Quote from the episode Carbon Dating and a Stuffed Raccoon

Dr. John Sturgis: Thank you. Now, let's talk about this hula girl lamp. What's your best price?
Meemaw: It's my gift to you.
George Jr.: Nice haggle.
Meemaw: Nice mullet.

Quote from the episode Carbon Dating and a Stuffed Raccoon

Dr. John Sturgis: Are you okay?
Meemaw: I guess I just didn't expect that getting rid of my my husband's stuff was gonna hit me so hard.
Dr. John Sturgis: He must have been a wonderful man.
Meemaw: [LAUGHS] Well, he had his moments.
Dr. John Sturgis: He was married to a wonderful woman, so that says a lot.
Meemaw: You're pretty wonderful yourself.

Quote from the episode Carbon Dating and a Stuffed Raccoon

Dr. John Sturgis: Connie, I need to apologize.
Meemaw: Oh, that's okay. Don't worry about it.
Dr.
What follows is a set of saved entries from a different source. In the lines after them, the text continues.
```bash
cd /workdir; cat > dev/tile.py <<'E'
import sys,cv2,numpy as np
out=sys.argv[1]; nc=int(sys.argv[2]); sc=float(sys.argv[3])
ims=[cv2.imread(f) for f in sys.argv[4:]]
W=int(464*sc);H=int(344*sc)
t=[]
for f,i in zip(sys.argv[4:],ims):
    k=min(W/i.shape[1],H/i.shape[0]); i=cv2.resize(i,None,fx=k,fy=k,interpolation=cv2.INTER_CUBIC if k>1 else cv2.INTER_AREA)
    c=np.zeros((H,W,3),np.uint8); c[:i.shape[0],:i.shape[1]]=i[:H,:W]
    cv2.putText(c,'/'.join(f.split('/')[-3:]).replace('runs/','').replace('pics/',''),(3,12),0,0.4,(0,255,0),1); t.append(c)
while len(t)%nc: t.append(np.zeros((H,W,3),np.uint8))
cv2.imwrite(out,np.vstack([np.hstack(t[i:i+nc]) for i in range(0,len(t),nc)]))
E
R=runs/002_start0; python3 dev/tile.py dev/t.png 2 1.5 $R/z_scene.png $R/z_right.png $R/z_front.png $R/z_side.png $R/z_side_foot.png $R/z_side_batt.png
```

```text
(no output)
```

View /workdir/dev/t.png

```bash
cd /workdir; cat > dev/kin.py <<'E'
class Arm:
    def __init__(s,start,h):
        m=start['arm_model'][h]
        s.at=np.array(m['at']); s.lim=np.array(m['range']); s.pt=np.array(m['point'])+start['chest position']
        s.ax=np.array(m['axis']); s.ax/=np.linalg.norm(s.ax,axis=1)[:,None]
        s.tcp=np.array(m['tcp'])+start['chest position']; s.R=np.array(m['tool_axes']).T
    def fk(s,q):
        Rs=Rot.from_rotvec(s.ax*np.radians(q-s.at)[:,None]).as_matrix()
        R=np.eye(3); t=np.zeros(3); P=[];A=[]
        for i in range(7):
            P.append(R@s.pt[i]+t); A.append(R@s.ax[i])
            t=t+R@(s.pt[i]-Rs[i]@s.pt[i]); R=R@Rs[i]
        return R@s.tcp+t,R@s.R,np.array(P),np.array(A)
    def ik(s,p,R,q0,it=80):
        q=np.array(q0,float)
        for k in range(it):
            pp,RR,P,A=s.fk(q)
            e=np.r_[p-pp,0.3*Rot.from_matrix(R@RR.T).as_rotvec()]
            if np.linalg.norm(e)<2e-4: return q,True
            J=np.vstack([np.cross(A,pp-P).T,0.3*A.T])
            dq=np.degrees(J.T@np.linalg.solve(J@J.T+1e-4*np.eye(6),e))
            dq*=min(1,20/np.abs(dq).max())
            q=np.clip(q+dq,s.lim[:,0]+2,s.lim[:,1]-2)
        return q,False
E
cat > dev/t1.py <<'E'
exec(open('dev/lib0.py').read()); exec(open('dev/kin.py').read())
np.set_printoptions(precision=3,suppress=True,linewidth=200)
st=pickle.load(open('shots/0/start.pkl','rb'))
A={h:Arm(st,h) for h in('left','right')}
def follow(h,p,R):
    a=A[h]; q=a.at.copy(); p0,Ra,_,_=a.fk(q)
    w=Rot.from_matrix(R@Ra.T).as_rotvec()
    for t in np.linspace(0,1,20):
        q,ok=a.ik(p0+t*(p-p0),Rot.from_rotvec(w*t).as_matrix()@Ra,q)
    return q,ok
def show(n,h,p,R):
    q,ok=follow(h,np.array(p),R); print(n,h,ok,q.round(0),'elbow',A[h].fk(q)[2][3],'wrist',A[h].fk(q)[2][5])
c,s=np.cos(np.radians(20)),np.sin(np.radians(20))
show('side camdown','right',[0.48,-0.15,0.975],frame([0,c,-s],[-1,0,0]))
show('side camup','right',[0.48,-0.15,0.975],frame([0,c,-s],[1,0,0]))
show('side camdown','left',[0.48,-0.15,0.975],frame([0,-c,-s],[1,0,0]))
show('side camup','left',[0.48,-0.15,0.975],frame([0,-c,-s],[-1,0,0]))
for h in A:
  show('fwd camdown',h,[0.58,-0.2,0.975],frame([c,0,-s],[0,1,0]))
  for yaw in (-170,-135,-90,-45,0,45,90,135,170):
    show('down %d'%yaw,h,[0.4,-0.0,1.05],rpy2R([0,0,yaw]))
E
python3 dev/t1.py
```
John Sturgis: No, I am worrying about it. I didn't realize that with you and I being in a relationship, me wearing your dead husband's clothes would be emotionally challenging for you.
Meemaw: All right, apology accepted.

Quote from the episode Carbon Dating and a Stuffed Raccoon

Billy Sparks: Okay, ten cents a week for a whole year. I get the raccoon, and to tell people you're my girlfriend.
Missy: 15 cents a week, and if you say hello to me in school, I'll say hello back.
Billy Sparks: Deal.

Quote from the episode Carbon Dating and a Stuffed Raccoon

Paige: Well, I think my parents are getting a divorce.
Sheldon: Why?
Paige: They fight all the time.
Sheldon: About what?
Paige: Mostly me.
Sheldon: Hmm. That's too bad. I guess I'm lucky.
Paige: Why?
Sheldon: I'm the glue that holds our family together.

Quote from the episode Carbon Dating and a Stuffed Raccoon

Paige: Do you think Stone Age parents stayed together forever?
Sheldon: They had to. There were no lawyers.
Paige: [LAUGHS]
Sheldon: What?
Paige: That was funny.
Sheldon: Right, we've established I'm funny.

Quote from the episode Carbon Dating and a Stuffed Raccoon

Paige: My family never eats dinner together.
Sheldon: Why not?
Paige: My dad always manages to come home from work after we're done.
Sheldon: Hmm. My dad never misses a meal.

Quote from the episode Carbon Dating and a Stuffed Raccoon

Sheldon: This is oddly reminiscent of a dinner with my family.
Paige: You're funny.
Sheldon: I know.

Quote from the episode Carbon Dating and a Stuffed Raccoon

George Sr.: Hey, you like football?
Barry: No.
George Sr.: Well, you sure? It's a close game.
Barry: Uh, no, no, I'm, uh, more of a tennis man.
George Sr.: Well, those are two very different sports, aren't they?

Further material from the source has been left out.